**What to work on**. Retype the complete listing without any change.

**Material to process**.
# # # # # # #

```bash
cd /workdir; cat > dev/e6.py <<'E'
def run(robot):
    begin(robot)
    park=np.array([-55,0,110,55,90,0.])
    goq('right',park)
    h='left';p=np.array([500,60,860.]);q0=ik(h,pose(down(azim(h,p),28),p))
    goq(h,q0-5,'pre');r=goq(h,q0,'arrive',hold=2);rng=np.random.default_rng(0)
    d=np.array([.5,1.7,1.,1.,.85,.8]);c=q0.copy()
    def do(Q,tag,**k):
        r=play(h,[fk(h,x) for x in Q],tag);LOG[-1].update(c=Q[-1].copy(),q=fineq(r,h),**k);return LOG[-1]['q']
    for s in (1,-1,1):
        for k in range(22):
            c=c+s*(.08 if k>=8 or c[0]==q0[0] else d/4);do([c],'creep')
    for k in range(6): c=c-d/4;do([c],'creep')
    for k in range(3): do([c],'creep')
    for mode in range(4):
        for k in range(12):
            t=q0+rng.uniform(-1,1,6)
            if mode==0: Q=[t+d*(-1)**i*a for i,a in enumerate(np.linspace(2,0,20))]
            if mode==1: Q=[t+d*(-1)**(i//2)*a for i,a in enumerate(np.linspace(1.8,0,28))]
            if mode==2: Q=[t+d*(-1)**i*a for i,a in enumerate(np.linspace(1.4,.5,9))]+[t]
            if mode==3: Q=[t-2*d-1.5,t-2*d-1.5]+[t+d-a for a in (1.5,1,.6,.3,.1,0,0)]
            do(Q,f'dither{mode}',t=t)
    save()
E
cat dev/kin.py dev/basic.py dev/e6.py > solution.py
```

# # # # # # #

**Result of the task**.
```bash
cd /workdir; cat > dev/e6.py <<'E'
def run(robot):
    begin(robot)
    park=np.array([-55,0,110,55,90,0.])
    goq('right',park)
    h='left';p=np.array([500,60,860.]);q0=ik(h,pose(down(azim(h,p),28),p))
    goq(h,q0-5,'pre');r=goq(h,q0,'arrive',hold=2);rng=np.random.default_rng(0)
    d=np.array([.5,1.7,1.,1.,.85,.8]);c=q0.copy()
    def do(Q,tag,**k):
        r=play(h,[fk(h,x) for x in Q],tag);LOG[-1].update(c=Q[-1].copy(),q=fineq(r,h),**k);return LOG[-1]['q']
    for s in (1,-1,1):
        for k in range(22):
            c=c+s*(.08 if k>=8 or c[0]==q0[0] else d/4);do([c],'creep')
    for k in range(6): c=c-d/4;do([c],'creep')
    for k in range(3): do([c],'creep')
    for mode in range(4):
        for k in range(12):
            t=q0+rng.uniform(-1,1,6)
            if mode==0: Q=[t+d*(-1)**i*a for i,a in enumerate(np.linspace(2,0,20))]
            if mode==1: Q=[t+d*(-1)**(i//2)*a for i,a in enumerate(np.linspace(1.8,0,28))]
            if mode==2: Q=[t+d*(-1)**i*a for i,a in enumerate(np.linspace(1.4,.5,9))]+[t]
            if mode==3: Q=[t-2*d-1.5,t-2*d-1.5]+[t+d-a for a in (1.5,1,.6,.3,.1,0,0)]
            do(Q,f'dither{mode}',t=t)
    save()
E
cat dev/kin.py dev/basic.py dev/e6.py > solution.py
```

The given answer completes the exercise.